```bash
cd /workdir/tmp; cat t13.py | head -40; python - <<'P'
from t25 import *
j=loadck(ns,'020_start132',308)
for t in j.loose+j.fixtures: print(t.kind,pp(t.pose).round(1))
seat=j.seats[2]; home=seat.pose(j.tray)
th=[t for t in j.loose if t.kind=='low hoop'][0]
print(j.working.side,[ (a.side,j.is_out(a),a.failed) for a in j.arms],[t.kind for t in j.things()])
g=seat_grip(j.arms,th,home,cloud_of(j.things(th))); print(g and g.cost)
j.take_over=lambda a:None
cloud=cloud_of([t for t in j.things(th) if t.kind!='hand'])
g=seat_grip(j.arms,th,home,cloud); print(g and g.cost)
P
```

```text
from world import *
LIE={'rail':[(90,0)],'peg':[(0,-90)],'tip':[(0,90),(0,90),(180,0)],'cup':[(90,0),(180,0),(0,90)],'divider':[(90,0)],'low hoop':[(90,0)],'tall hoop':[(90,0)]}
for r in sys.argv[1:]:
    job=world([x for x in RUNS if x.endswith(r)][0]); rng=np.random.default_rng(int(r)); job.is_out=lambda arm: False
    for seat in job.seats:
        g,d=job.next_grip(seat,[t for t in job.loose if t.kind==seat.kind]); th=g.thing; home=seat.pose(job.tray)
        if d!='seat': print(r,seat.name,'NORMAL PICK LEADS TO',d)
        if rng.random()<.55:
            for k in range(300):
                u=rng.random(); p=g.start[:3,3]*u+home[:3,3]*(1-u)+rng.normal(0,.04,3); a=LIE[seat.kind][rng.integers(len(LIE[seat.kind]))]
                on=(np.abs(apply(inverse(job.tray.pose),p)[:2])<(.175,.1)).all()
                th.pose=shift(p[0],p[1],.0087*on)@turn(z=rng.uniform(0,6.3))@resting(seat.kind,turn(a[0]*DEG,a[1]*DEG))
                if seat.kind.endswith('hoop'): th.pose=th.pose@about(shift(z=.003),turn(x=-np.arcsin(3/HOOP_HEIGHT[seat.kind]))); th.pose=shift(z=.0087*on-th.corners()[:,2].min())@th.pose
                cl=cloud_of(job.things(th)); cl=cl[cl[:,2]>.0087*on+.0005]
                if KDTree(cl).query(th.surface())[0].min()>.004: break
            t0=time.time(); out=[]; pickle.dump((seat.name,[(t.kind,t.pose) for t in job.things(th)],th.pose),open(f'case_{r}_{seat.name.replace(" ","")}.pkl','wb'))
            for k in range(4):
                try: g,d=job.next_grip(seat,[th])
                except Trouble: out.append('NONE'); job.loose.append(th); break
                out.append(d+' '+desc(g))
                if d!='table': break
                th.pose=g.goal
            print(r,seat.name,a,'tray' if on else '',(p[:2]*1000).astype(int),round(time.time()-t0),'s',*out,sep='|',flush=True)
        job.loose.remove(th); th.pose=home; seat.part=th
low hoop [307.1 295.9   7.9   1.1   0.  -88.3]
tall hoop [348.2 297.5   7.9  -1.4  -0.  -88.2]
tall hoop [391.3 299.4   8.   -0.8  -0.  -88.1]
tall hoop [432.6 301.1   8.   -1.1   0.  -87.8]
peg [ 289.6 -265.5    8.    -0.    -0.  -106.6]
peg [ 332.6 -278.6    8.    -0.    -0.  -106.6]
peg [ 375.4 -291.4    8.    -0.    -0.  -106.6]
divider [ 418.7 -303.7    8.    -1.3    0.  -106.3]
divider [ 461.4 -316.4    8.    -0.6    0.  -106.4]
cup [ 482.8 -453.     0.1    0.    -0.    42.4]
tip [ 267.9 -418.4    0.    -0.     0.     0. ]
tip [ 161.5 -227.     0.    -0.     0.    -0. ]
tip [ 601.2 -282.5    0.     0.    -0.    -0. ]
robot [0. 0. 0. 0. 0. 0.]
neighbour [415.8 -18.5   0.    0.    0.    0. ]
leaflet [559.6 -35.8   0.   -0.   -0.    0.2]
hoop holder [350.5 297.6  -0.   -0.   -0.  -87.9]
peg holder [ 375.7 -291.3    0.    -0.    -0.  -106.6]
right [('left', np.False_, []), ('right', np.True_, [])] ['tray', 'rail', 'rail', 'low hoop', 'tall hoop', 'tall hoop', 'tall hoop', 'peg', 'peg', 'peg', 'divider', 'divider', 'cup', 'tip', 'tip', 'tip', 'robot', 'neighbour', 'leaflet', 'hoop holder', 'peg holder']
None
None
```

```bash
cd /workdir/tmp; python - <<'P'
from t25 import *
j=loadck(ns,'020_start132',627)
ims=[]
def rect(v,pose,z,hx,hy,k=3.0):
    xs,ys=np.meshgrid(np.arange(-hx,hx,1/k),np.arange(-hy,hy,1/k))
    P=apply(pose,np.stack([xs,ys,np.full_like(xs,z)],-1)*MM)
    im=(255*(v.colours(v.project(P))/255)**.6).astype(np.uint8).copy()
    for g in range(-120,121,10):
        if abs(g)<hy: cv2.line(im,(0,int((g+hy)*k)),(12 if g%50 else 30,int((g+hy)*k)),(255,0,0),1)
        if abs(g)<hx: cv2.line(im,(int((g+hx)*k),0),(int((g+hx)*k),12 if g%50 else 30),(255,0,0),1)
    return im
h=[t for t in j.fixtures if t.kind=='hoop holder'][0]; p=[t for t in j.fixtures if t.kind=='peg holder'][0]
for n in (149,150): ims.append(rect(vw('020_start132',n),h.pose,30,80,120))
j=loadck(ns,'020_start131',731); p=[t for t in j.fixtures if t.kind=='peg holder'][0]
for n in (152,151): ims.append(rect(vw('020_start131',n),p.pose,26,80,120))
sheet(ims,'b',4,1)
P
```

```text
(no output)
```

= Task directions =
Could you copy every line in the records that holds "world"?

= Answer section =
from world import *
    job=world([x for x in RUNS if x.endswith(r)][0]); rng=np.random.default_rng(int(r)); job.is_out=lambda arm: False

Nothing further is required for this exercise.